Il ne s’agit pas du tout d’exclure toute initiative de réaction individuelle, avec son inspiration, son style. Nous sommes libres. Mais s’il s’agit d’actions collectives, elles ont besoin de conseil et de soutien, d’une part, et elles doivent répondre à des principes d’action et à une orientation stratégique, d’autre part. J’insiste un peu là-dessus parce qu’on peut faire des erreur monumentales dans le genre commando. En particulier si on mélange mon 1 et mon 2 avec le 3. On si on oublie qu’agir en commando, cela demande de l’entraînement, de la discipline, et de l’organisation.

4. Autre aspect de la question : il faut voir comment les médias perçoivent et interprètent les discours et les interventions des dirigeants de notre Mouvement. Il le font de manière critique, ce qui est leur rôle. Si cette fonction n’était pas assumée, nous serions toujours sous l’Ancien Régime. Nous devons apprendre à évaluer correctement le sens et la force de ces critiques. C’est ce qui permet de nous corriger, de nous améliorer.

Il me semble que la plupart de nos accusations tournées vers les médias procèdent d’un sentiment d’impuissance ou de résignation qui s’est retourné en tentative d’exploitation médiatique de l’échec.
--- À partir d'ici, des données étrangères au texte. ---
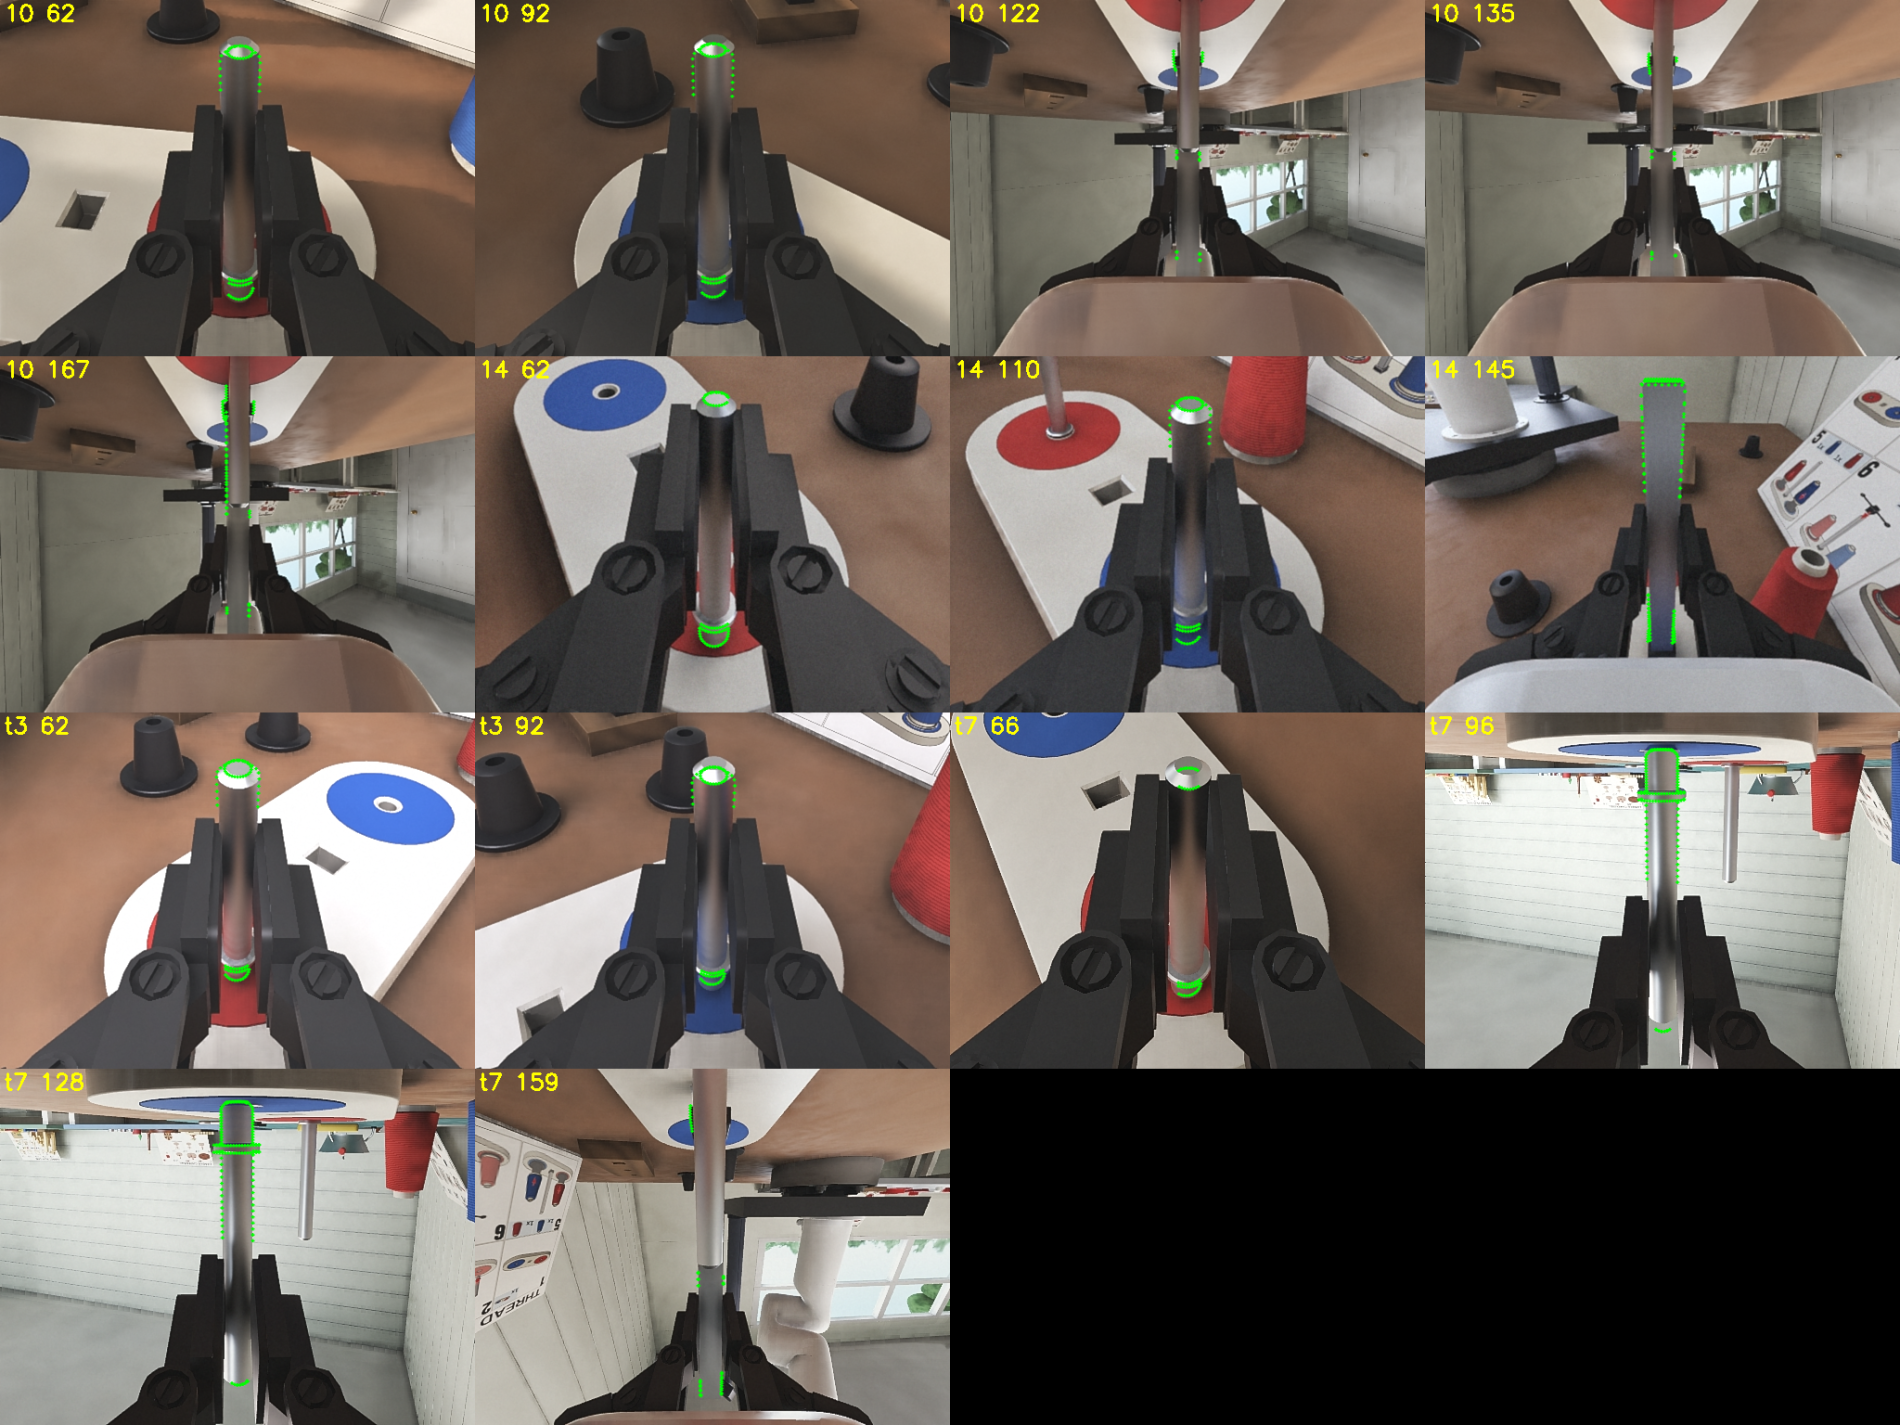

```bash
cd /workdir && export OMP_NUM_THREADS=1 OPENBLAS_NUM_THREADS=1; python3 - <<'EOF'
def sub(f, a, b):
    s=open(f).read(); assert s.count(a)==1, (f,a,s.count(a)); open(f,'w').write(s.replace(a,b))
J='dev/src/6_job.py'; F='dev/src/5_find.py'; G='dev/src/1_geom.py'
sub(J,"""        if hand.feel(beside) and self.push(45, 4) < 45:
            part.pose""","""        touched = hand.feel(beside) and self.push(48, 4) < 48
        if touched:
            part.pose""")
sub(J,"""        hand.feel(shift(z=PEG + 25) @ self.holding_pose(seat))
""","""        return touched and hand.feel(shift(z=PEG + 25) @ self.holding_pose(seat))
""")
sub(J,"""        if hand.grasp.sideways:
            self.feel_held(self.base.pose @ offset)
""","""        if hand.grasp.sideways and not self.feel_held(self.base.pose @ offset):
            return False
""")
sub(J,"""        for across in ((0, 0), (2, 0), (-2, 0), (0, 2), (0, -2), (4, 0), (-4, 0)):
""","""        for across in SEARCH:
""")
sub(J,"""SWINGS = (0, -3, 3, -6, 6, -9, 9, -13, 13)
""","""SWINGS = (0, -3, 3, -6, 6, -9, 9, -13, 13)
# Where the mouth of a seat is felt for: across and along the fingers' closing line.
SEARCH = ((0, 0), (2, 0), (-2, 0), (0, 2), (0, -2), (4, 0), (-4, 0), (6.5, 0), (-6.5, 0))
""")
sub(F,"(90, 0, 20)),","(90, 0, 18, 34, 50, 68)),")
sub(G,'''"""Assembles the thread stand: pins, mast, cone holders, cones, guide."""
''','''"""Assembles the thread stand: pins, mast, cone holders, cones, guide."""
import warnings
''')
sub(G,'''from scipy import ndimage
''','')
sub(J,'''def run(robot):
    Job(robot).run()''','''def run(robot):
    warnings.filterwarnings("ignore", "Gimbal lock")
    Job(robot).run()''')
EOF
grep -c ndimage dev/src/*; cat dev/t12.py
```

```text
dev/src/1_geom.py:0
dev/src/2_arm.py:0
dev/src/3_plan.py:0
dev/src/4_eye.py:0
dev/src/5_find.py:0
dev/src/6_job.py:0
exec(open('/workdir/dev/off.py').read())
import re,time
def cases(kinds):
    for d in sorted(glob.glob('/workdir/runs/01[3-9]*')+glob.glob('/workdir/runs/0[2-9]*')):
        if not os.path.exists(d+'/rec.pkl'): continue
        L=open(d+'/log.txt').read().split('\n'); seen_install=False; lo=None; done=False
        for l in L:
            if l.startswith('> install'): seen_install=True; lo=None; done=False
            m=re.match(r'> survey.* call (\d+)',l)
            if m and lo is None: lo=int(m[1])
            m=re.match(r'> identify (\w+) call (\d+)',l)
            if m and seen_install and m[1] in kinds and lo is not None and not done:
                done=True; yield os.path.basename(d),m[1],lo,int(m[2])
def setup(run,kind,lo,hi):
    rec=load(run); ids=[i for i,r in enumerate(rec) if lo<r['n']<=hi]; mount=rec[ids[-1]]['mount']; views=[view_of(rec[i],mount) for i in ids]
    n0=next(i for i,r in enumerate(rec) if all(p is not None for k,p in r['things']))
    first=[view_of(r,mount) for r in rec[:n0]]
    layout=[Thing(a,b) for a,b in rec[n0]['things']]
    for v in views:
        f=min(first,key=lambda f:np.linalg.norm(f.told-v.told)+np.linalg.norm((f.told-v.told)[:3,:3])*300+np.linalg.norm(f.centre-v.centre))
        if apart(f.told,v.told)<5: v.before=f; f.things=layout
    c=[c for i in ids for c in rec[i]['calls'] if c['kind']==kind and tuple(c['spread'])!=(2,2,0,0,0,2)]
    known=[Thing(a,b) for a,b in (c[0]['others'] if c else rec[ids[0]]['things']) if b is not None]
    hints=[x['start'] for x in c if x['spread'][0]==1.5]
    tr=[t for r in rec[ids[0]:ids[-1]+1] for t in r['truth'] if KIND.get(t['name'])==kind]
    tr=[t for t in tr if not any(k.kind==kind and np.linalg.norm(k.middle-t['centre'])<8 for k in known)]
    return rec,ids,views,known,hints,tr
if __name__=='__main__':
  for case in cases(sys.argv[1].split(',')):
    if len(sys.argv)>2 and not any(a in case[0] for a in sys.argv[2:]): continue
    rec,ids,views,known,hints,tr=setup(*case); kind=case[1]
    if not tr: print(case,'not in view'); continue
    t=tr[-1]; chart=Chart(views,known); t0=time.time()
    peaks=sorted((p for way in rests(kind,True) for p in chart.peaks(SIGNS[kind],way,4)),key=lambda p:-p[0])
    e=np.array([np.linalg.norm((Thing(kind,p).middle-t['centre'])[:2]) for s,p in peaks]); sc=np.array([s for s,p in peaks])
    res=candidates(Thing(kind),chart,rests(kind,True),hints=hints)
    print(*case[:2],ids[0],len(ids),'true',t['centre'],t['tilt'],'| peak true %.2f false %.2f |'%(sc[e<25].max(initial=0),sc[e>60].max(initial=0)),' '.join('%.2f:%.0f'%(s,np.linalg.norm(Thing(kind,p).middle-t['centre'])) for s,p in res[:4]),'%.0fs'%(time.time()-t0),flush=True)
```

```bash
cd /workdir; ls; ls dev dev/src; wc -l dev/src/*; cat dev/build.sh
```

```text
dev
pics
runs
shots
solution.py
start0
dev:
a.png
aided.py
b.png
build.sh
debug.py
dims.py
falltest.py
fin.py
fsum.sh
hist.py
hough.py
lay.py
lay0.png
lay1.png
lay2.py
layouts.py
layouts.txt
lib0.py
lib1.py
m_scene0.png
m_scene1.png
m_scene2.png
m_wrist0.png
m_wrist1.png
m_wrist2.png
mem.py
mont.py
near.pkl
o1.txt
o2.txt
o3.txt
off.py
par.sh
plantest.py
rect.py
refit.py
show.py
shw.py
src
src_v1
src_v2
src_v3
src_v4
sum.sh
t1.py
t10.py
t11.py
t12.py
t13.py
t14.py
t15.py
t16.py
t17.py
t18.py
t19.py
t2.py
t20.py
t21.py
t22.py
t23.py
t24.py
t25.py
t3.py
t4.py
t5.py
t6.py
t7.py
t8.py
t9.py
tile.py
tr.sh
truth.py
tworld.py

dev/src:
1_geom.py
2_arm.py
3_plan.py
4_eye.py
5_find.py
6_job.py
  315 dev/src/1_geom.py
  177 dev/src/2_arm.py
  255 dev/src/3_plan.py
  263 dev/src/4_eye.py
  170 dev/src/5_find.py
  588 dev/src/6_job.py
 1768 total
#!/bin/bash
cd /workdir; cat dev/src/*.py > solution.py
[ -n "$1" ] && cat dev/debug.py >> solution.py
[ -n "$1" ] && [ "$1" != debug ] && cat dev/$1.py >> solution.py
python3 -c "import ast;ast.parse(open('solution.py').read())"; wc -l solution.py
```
C’est bien évidemment une conduite d’échec, un cercle vicieux qu’il faut rompre.

5. Pour finir, et sans avoir fait vraiment le tour de la question, il y a nos propres médias, et notre propre manière de communiquer, entre nous ou vers extérieur du Mouvement. Là aussi, il y a beaucoup à faire.

J’ai deux expériences récentes à proposer en exemple. Deux fois où, sur e-soutiens, une intéressante question de communication s’est posée, à propos du maniement de certains arguments, et où s’est manifestée la difficulté énorme à laquelle nous allons être confronté en cette matière. Comme vous le verrez, ces questions engagent énormément d’affectivité.

Mon dialogue avec alexa dans e-soutiens.bayrou.fr/montrons_leur

Mon dialogue avec mamiep dans e-soutiens.bayrou.fr/demission_du_parlement_europeen

Là aussi, il y a un énorme travail de formation qui s’impose. L’école ne nous a pas bien appris à argumenter. Elle nous a appris à nous exprimer. Il en résulte que notre démocratie n’est pas délibérative. Elle est d’opinion. Faire de la politique autrement, cela implique, je crois, un changement dans l’usage que nous faisons de la parole, vers moins d’expression d’opinion et plus d’arguments délibératifs, tournés vers l’action. Ce qui à mon avis m’implique pas du tout, je le précise, le moindre changement de vocabulaire.

J’ai cru pouvoir faire le tour, Marie-Pierre, mais non. Mettons que dans notre situation particulière, ce sont des points importants, à ne pas ignorer, et à ne pas confondre.